Enacted cartography: testing a methodology for making site-specific architecture

  • YEAR
    2004
  • AUTHORS
    Weir, Ian
  • CATEGORIES
    2004 Conference Papers
    Architecture and the environment

Extract

ABSTRACT: Architectural vernaculars provide models for building in a specific place, but in some
recently subdivided areas of Australia such models simply do not exist. Consequently designers
immediately import other typologies to fill this void. I argue that given such conditions, the model for
inhabitation should be the landscape itself.
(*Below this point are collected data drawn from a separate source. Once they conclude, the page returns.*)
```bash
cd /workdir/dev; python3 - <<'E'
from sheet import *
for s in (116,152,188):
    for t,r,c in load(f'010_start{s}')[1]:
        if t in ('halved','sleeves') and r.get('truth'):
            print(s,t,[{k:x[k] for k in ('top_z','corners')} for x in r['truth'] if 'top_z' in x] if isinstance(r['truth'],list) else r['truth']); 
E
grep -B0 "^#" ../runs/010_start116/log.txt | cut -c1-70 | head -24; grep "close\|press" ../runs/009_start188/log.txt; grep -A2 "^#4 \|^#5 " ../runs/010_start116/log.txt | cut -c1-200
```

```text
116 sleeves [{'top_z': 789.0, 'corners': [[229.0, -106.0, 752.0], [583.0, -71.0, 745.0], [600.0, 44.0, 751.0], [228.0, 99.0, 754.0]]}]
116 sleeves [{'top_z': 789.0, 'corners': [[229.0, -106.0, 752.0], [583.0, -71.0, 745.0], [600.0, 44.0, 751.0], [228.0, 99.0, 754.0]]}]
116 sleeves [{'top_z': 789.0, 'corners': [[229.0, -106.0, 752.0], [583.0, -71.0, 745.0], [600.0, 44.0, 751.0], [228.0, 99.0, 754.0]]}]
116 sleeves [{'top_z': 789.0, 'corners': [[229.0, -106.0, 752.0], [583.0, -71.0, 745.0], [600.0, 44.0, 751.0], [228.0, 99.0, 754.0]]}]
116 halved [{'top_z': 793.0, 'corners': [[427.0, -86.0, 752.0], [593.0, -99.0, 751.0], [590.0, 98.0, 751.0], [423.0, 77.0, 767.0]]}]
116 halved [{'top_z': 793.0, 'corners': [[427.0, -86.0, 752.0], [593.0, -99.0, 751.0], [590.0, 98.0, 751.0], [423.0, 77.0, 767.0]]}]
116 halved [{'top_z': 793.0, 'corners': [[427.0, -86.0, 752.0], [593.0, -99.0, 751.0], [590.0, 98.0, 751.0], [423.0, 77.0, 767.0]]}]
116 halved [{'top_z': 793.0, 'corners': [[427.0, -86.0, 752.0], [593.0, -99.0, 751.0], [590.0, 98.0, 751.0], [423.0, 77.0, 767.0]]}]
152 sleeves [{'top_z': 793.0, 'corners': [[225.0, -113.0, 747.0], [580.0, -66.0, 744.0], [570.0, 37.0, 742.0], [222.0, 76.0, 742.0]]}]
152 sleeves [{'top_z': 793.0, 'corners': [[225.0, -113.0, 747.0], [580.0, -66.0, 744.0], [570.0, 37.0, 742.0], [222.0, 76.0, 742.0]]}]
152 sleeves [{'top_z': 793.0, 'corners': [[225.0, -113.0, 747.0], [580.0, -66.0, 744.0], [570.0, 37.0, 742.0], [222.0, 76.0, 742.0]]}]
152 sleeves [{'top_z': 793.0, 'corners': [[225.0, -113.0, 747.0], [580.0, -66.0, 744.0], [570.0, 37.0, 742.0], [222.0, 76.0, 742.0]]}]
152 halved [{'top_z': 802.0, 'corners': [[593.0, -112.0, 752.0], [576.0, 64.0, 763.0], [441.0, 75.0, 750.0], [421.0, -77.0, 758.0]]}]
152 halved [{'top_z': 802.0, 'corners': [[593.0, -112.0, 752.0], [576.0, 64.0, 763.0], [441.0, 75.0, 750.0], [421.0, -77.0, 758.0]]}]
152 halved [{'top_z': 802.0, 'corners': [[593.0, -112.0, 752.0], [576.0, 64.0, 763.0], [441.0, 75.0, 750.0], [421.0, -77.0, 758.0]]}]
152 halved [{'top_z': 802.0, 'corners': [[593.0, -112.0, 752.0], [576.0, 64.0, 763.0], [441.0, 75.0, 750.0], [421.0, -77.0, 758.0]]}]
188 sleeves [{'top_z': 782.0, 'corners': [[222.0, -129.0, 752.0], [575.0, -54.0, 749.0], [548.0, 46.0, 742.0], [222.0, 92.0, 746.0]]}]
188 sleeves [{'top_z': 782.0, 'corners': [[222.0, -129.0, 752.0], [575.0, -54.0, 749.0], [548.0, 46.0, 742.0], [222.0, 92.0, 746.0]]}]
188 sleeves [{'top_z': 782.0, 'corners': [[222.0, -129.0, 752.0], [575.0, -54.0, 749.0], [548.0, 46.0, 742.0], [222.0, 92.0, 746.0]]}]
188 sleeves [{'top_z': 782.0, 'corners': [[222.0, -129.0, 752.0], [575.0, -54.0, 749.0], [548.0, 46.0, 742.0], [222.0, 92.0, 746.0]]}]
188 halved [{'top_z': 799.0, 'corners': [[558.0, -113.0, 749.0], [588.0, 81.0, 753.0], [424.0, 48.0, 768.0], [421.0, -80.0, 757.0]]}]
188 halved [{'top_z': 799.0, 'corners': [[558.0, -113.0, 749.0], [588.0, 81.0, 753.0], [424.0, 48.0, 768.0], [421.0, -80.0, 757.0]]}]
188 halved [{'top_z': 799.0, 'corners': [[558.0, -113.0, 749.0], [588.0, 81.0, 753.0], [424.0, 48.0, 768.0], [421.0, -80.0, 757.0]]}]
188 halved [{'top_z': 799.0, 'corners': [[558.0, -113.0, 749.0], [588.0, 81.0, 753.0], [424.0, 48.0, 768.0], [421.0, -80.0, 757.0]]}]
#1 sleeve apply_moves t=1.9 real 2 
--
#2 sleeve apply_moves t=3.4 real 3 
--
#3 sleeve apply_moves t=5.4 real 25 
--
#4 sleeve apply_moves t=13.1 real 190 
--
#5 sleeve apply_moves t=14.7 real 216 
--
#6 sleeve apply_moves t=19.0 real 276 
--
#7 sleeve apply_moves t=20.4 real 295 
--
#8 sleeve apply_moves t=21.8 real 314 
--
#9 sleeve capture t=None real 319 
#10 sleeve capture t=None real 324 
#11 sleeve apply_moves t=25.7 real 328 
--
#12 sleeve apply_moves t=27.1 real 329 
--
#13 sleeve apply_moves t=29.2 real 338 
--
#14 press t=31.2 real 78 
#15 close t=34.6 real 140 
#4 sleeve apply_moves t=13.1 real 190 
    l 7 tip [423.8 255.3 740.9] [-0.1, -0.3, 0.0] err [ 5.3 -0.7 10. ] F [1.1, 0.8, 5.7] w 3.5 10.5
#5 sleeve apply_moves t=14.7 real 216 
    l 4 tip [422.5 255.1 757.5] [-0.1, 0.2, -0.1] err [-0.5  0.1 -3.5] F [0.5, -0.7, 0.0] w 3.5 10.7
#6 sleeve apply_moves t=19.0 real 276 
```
The paper’s central premise is that sustainable architecture’s main attribute is its ability to connect us in
as many ways as possible with local cycles and processes. This attribute transcends the more
quantifiable, but nonetheless secondary factors such as energy use and low-toxicity finishes. Buildings
which engender such connective-ness are commonly termed “site-specific.” However, it is not the actual
site, but representations of the site (for example, topographic maps) that form the ‘ground’ upon which
designs are conceived. I argue that if designers are to achieve site-specific architecture, then they must
first develop site-specific maps. Designers might achieve such maps through “enacted cartography”:
their direct engagement with site and with site-mapping technologies. This hypothesis is tested through
a series of mapping experiments outlined in the latter part of the discussion.

The paper assumes the audience is familiar with Kenneth Frampton’s theory of “Critical Regionalism,”
and has basic knowledge of CAD interfaces.